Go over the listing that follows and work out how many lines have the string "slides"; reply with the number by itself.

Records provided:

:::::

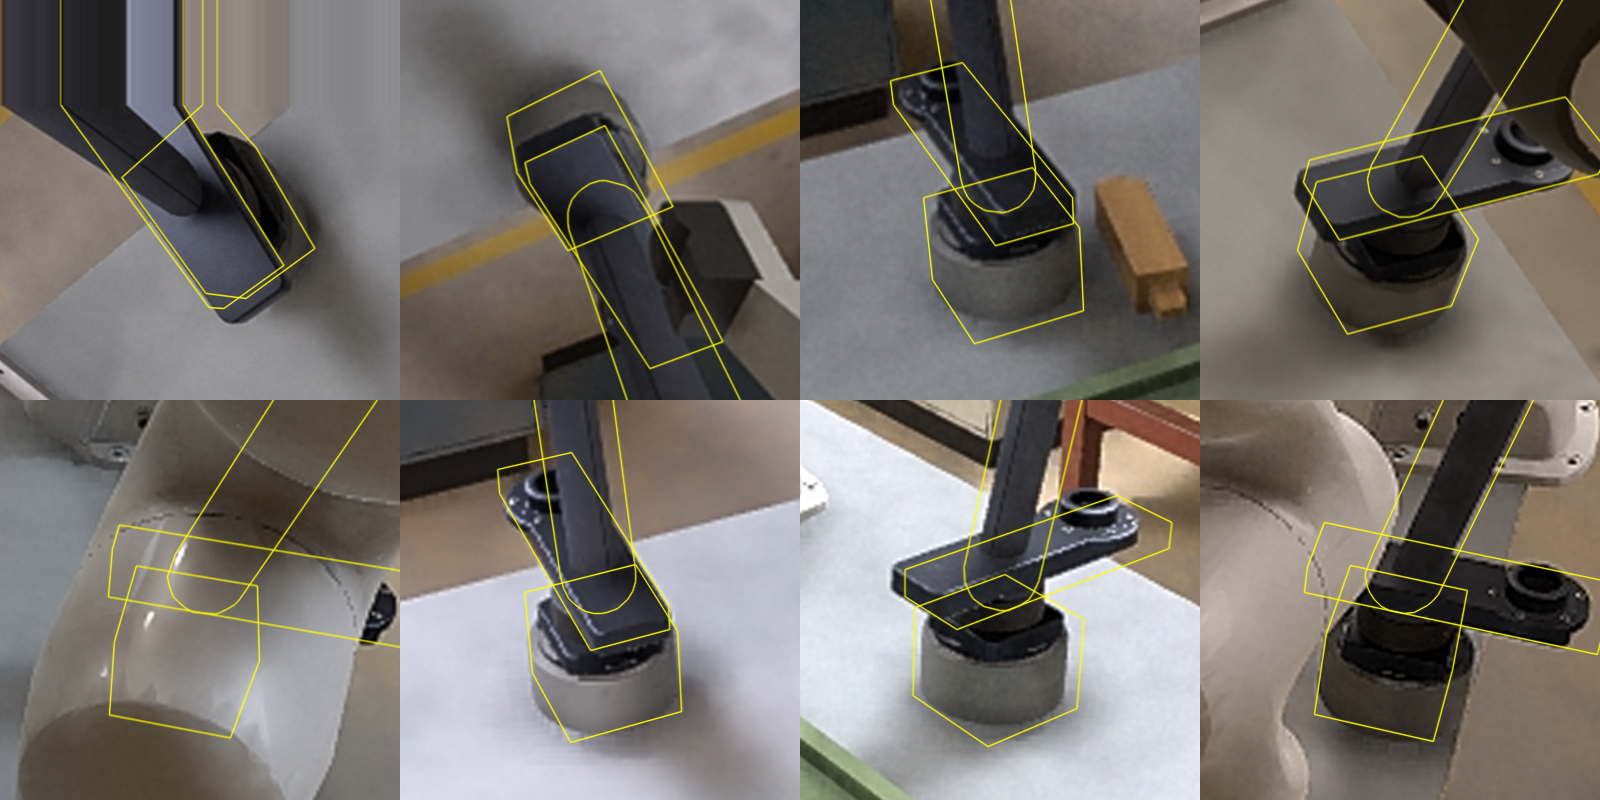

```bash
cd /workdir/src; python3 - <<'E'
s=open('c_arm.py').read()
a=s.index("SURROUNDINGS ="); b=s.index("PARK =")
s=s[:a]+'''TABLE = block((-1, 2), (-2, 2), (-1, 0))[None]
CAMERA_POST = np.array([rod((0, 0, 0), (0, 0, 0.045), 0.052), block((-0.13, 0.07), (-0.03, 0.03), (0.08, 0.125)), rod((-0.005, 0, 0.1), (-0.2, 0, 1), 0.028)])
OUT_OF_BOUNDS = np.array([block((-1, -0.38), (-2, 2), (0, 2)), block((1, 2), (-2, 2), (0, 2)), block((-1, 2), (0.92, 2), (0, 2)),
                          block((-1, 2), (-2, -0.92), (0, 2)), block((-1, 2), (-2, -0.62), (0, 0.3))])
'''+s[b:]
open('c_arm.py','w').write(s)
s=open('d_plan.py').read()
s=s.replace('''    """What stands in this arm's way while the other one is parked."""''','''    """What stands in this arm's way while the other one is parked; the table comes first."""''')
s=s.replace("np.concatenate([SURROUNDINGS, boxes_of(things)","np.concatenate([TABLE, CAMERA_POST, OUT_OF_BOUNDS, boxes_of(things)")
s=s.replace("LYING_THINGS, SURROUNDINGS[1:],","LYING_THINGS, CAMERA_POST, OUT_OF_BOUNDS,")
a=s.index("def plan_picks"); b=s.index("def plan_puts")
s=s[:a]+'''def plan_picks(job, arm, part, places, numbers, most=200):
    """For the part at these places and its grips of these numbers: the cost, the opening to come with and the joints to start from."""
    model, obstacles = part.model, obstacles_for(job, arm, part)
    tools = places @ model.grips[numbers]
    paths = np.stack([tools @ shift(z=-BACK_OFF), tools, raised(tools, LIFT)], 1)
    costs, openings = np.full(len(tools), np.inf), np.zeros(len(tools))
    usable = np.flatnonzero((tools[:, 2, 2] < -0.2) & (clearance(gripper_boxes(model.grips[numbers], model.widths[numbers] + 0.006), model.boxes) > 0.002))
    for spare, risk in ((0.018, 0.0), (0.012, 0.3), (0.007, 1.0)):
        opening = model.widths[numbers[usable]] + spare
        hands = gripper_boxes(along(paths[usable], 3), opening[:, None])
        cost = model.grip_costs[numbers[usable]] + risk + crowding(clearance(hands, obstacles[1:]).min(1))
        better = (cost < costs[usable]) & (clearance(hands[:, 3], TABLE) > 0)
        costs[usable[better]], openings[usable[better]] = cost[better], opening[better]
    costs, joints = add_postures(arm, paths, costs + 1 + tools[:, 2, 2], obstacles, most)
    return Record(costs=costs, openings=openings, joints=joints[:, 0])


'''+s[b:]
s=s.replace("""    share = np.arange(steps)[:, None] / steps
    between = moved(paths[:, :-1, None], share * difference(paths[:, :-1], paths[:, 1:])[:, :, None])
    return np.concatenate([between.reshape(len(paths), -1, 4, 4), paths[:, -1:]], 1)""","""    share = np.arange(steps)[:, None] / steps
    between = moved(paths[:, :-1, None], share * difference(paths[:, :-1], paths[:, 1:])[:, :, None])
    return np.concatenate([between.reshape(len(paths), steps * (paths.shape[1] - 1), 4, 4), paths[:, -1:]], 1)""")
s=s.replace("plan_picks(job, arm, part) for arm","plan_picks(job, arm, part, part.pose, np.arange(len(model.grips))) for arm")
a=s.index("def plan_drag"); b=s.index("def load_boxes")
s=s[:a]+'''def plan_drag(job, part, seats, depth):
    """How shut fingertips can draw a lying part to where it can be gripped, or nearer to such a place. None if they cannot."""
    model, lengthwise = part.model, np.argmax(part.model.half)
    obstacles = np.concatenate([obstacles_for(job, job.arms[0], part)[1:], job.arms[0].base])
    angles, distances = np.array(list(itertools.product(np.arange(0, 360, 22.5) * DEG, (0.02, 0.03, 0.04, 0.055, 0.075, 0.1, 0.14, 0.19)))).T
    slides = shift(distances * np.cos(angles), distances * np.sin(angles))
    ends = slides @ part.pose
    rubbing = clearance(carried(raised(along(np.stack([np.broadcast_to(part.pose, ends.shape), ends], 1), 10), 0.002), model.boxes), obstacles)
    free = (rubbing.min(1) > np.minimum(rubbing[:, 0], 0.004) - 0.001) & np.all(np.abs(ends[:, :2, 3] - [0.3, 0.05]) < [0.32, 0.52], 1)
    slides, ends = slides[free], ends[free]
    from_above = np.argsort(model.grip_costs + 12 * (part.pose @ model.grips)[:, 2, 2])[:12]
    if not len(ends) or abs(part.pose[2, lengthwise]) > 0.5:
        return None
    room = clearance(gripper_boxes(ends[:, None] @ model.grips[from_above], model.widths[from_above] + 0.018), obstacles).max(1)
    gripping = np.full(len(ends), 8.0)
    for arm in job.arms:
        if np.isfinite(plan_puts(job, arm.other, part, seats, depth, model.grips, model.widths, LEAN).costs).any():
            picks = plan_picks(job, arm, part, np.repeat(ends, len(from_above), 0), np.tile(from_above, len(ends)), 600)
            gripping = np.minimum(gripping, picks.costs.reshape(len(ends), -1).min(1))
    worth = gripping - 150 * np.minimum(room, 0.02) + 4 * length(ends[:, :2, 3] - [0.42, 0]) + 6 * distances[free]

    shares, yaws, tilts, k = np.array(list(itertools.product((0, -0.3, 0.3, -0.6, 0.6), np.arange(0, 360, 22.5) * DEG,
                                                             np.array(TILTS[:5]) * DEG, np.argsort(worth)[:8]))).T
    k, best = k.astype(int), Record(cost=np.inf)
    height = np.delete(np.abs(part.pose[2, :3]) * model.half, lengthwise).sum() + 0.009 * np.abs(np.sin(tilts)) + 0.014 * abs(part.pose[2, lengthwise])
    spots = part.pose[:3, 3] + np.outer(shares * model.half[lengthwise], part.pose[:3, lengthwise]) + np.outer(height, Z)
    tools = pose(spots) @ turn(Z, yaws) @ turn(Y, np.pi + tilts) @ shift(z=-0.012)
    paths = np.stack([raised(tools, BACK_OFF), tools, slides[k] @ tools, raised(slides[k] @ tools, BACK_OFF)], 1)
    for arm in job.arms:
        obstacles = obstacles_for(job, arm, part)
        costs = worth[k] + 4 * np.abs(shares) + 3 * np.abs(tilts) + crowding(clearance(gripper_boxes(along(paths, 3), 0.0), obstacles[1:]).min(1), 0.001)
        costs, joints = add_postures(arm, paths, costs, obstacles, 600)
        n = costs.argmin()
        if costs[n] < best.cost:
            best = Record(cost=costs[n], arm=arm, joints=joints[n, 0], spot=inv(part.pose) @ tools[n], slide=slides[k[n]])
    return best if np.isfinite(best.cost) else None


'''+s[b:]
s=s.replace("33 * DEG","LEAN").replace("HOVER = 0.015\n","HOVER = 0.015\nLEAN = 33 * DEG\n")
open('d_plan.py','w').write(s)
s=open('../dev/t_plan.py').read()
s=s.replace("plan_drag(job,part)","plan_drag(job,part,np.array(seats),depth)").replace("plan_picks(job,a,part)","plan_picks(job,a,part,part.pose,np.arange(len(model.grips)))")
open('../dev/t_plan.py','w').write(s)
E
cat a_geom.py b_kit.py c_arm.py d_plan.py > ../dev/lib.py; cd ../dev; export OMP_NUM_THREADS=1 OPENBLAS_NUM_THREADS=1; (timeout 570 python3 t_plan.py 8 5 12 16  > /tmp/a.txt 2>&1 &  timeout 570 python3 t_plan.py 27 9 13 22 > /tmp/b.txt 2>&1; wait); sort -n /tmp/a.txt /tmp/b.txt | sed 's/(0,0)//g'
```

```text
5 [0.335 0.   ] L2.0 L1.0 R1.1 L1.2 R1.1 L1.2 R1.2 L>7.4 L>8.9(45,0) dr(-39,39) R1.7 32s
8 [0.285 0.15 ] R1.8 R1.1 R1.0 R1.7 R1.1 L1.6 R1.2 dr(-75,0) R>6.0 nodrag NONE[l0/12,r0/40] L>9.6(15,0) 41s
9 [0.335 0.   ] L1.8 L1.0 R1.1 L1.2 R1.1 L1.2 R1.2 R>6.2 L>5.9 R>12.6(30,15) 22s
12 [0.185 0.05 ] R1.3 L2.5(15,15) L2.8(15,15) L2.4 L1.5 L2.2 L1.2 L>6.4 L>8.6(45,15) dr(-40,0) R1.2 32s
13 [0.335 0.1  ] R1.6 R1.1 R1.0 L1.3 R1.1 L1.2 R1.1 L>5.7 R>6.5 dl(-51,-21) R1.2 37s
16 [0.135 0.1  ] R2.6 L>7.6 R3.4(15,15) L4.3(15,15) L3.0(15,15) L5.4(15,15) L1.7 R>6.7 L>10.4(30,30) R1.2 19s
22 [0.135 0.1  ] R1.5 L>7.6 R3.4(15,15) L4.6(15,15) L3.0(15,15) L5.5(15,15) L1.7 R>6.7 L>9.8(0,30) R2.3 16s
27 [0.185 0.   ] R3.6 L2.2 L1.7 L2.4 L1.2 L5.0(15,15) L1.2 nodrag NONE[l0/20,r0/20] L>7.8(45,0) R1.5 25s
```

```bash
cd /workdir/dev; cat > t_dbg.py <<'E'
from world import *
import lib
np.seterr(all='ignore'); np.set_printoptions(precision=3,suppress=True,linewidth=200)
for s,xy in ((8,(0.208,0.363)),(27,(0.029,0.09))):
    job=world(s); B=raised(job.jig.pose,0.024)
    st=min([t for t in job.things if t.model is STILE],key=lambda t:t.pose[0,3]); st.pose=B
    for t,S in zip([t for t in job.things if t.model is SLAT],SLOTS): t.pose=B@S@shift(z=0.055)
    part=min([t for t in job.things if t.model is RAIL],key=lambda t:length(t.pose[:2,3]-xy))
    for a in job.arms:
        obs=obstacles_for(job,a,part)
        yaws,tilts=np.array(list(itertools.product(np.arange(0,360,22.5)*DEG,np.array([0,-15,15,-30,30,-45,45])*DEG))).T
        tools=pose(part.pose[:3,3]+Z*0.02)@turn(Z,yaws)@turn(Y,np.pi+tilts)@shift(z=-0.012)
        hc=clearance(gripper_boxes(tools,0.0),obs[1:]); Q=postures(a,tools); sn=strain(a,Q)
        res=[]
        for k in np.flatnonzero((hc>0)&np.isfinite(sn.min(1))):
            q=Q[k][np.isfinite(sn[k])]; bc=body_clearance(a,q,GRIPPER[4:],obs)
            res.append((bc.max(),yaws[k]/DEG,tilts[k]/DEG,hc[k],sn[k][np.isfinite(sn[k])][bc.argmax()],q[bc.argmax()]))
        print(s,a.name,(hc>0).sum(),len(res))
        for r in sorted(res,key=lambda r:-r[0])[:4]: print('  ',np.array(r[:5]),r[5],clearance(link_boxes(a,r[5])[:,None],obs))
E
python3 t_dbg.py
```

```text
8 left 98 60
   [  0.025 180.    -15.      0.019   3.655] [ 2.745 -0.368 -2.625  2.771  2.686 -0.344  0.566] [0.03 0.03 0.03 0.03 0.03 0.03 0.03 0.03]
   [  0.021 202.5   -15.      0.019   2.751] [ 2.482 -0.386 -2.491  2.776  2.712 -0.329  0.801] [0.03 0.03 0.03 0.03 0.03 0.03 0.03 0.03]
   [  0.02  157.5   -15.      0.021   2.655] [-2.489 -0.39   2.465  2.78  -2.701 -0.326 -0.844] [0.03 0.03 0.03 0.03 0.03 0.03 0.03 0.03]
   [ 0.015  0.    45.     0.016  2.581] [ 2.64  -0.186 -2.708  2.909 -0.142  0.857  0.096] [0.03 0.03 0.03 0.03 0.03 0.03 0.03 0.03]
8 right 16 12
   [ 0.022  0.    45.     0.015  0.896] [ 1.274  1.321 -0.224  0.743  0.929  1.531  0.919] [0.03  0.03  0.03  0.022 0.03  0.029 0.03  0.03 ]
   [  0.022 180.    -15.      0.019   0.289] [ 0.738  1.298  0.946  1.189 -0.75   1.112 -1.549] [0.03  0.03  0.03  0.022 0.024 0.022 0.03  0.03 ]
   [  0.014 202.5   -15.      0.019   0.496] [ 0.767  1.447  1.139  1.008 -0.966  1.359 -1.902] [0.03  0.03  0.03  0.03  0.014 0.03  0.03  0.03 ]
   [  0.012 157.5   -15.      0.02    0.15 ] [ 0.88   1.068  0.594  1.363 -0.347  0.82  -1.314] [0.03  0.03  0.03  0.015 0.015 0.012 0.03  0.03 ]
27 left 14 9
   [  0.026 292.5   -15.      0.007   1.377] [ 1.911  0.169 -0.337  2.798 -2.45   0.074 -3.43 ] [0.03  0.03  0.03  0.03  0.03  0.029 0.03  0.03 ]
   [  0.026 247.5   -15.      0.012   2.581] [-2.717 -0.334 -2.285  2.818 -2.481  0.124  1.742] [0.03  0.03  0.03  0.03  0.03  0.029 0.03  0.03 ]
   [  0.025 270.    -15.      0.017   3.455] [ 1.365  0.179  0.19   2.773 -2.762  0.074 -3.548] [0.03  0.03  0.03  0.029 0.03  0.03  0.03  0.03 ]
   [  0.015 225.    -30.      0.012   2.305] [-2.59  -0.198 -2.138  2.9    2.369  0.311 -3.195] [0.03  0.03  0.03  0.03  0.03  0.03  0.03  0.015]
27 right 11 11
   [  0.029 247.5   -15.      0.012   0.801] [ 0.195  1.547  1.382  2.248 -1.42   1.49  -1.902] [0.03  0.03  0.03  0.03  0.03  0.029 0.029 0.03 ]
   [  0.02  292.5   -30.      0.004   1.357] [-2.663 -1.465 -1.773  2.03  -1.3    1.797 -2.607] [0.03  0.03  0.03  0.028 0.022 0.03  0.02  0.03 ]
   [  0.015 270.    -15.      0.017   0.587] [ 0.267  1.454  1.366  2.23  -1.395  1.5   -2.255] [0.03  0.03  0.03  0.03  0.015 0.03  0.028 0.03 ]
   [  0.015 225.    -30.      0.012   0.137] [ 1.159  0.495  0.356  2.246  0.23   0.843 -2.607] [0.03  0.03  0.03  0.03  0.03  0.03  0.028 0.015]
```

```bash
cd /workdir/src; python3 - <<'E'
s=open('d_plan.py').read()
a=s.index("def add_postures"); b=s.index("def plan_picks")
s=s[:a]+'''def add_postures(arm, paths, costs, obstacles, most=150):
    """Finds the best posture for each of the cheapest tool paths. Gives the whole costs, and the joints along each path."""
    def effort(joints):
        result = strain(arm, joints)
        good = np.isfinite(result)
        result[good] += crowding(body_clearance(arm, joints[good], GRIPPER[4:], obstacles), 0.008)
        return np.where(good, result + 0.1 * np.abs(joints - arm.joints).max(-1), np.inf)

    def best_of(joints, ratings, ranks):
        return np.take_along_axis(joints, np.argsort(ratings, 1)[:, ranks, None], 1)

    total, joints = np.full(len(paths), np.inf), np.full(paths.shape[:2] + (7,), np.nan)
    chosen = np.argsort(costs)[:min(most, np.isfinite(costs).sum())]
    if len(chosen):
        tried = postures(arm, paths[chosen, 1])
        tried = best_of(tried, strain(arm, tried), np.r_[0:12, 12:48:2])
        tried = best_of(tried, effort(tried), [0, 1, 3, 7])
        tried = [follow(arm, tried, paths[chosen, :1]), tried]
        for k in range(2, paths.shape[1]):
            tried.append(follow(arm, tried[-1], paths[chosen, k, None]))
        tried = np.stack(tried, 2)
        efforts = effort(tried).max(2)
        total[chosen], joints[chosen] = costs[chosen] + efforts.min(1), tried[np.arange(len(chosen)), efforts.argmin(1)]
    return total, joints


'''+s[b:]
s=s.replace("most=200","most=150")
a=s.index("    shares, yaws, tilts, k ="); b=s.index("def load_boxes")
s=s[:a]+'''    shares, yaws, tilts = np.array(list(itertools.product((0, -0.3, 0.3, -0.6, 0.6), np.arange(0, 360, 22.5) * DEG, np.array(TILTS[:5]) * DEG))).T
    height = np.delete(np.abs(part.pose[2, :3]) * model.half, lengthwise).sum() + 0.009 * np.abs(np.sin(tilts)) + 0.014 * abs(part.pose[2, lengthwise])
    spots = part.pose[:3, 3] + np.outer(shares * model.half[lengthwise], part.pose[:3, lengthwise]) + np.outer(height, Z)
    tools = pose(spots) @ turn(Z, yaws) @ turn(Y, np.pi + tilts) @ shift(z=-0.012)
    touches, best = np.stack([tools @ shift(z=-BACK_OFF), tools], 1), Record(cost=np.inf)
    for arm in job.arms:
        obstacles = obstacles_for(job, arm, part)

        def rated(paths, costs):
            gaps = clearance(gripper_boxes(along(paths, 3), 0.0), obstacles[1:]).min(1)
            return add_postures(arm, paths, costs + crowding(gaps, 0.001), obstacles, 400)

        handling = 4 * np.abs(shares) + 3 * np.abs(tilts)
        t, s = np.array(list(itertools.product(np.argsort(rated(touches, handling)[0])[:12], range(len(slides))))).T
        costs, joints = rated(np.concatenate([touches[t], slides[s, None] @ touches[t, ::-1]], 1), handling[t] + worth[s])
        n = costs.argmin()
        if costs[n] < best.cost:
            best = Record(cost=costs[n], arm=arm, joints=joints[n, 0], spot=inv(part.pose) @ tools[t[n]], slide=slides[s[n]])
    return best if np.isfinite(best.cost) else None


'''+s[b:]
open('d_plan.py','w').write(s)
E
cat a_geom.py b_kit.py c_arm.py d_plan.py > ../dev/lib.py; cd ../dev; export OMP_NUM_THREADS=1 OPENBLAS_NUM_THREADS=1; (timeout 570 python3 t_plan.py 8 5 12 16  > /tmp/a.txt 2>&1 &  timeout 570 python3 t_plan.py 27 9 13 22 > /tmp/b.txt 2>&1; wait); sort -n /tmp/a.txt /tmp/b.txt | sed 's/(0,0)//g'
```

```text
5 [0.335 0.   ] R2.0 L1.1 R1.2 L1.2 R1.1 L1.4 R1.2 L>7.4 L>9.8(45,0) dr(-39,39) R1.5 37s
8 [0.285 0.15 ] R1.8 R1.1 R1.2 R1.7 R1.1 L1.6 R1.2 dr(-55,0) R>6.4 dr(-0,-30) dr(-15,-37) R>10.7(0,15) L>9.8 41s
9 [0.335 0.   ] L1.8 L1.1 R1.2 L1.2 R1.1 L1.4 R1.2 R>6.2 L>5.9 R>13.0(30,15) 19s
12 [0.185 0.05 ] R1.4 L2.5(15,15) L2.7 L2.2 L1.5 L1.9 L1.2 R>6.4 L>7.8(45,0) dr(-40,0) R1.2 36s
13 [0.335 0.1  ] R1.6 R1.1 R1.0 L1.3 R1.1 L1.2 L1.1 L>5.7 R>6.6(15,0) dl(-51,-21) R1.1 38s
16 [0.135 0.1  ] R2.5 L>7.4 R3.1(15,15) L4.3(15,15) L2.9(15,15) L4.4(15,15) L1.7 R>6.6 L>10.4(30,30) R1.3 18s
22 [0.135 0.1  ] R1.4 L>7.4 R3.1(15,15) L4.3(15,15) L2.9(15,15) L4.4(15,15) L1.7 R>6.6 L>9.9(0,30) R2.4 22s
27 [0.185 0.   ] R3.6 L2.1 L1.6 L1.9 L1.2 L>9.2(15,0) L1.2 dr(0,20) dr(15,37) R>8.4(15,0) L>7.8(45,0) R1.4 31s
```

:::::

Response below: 8